Quick setup: If Pedro weighs x% more than Pablo, then Pedro = Pablo × (1 + x/100). The question asks: is x > 20?

Step 1 — Translate the question into algebra.
Let Pablo's weight = P. Then Pedro's weight = P(1 + x/100).
We're also told Pedro < 90. The question is just: is x > 20?
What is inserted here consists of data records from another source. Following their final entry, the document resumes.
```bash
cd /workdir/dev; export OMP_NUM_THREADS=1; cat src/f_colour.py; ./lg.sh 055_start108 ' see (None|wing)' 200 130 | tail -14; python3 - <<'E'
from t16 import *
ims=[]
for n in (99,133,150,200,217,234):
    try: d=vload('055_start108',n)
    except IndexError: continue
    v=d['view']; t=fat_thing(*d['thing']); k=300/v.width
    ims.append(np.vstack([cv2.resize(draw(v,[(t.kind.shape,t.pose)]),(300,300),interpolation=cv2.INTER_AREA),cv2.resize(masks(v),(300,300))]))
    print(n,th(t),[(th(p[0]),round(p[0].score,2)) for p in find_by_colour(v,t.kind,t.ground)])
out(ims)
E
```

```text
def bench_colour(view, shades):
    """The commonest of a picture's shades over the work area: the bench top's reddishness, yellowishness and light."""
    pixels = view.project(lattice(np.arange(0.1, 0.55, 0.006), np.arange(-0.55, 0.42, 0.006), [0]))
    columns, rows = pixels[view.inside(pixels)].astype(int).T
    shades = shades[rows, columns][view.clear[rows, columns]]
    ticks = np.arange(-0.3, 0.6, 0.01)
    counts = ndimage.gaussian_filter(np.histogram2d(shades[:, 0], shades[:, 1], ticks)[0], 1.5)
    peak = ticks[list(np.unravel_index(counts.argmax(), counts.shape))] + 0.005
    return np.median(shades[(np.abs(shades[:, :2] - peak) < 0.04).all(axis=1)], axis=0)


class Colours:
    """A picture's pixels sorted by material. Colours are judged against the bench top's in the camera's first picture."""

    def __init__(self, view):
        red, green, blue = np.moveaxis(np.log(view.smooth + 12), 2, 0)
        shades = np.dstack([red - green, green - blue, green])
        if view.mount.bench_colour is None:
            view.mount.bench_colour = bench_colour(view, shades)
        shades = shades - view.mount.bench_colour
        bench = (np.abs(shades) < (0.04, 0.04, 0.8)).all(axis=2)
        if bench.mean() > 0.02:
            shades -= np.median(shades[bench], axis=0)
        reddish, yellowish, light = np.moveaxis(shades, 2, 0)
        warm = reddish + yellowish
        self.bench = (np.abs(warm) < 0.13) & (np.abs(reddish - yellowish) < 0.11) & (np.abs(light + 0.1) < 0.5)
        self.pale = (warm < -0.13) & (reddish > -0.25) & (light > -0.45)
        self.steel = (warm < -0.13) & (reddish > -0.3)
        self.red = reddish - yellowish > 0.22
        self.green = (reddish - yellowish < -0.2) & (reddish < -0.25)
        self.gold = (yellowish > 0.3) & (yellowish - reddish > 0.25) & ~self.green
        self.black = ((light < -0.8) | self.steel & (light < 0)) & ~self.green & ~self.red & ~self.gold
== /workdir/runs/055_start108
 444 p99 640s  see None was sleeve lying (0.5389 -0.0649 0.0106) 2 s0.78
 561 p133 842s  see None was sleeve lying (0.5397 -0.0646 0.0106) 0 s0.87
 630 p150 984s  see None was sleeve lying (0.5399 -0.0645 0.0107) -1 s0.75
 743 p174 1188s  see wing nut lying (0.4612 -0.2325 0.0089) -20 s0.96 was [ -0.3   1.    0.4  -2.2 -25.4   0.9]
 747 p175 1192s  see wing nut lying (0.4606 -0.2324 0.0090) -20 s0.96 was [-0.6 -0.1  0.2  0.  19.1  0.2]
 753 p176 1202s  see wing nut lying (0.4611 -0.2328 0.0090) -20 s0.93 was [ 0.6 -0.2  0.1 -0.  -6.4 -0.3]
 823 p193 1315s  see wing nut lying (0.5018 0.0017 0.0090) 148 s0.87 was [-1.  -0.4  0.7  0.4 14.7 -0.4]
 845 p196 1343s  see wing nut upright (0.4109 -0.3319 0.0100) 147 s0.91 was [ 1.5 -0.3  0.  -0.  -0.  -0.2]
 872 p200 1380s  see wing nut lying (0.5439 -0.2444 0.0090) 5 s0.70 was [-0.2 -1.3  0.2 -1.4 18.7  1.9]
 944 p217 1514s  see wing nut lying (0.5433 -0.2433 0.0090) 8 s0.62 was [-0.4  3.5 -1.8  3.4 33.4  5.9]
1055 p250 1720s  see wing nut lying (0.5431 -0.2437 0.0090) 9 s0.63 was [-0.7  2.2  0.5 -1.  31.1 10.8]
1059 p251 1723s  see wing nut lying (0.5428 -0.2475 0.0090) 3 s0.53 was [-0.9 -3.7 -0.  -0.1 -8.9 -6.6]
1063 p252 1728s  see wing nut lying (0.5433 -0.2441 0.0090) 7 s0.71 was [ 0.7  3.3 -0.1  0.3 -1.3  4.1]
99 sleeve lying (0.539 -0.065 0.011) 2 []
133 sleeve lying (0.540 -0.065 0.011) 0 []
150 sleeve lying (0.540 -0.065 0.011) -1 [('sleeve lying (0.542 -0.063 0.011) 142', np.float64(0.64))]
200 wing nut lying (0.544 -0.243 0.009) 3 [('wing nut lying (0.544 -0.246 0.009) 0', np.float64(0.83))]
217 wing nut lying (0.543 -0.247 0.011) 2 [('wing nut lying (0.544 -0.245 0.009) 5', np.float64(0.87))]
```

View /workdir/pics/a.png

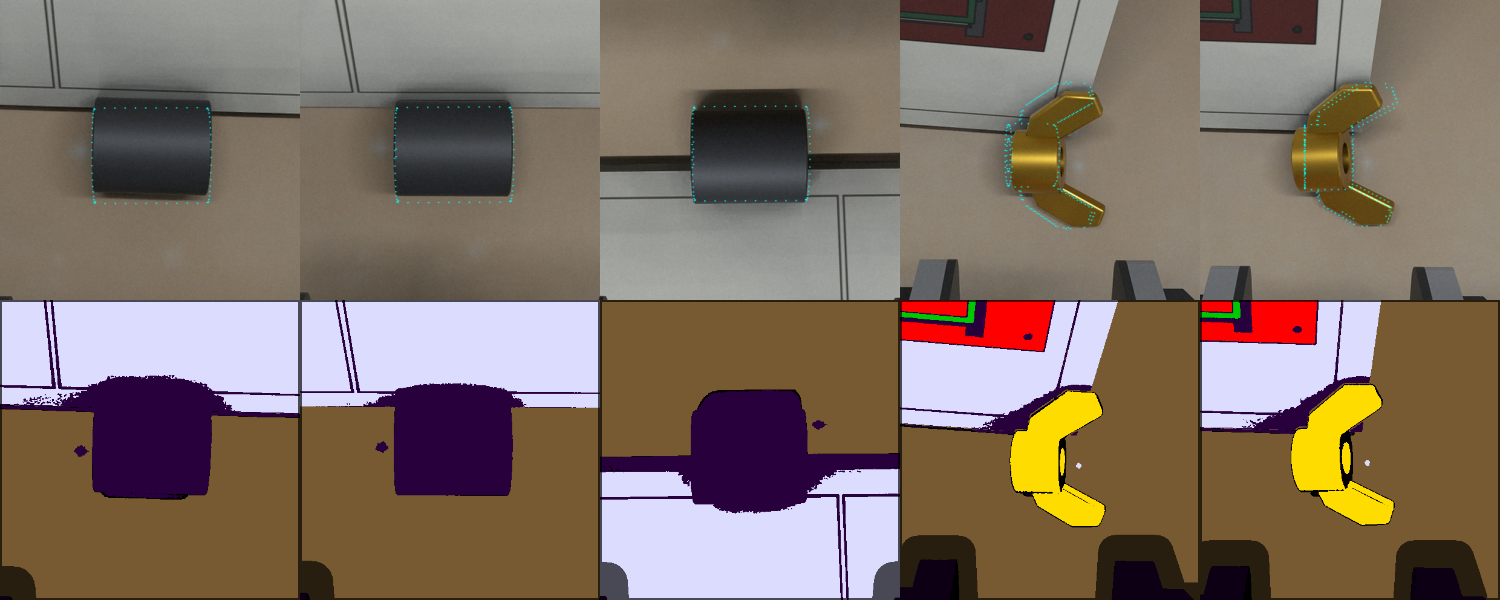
Step 2 — Test Statement (1): Pedro weighs 16 pounds more than Pablo.
This tells us Pedro − Pablo = 16, so x/100 = 16/P, meaning x = 1600/P.
For x > 20, we'd need P < 80.
But we only know Pedro < 90 — Pedro could be 88 (so Pablo = 72, x ≈ 22) OR Pedro could be 17 (so Pablo = 1, x = 1600). Both satisfy Pedro < 90 and the 16-pound difference.
The trap here is assuming that "16 pounds more" uniquely pins down x. It doesn't — x depends entirely on Pablo's actual weight, which we don't know.
Statement (1) alone is Not Sufficient.

Step 3 — Test Statement (2): If Pedro's weight decreased by 18%, he'd still weigh more than Pablo.
This means 0.82 × Pedro > Pablo.
Since Pedro = Pablo(1 + x/100), substituting:
0.82 × Pablo(1 + x/100) > Pablo
→ 0.82(1 + x/100) > 1
→ 1 + x/100 > 1/0.82 ≈ 1.2195
→ x/100 > 0.2195
→ x > 21.95

So x is definitely greater than 20. Statement (2) alone is Sufficient.

Answer: B

The common trap: Students spend time trying to find Pablo's exact weight using Statement (1) instead of recognizing it's a relationship question. In DS, always ask "can I answer yes/no?" before solving for values.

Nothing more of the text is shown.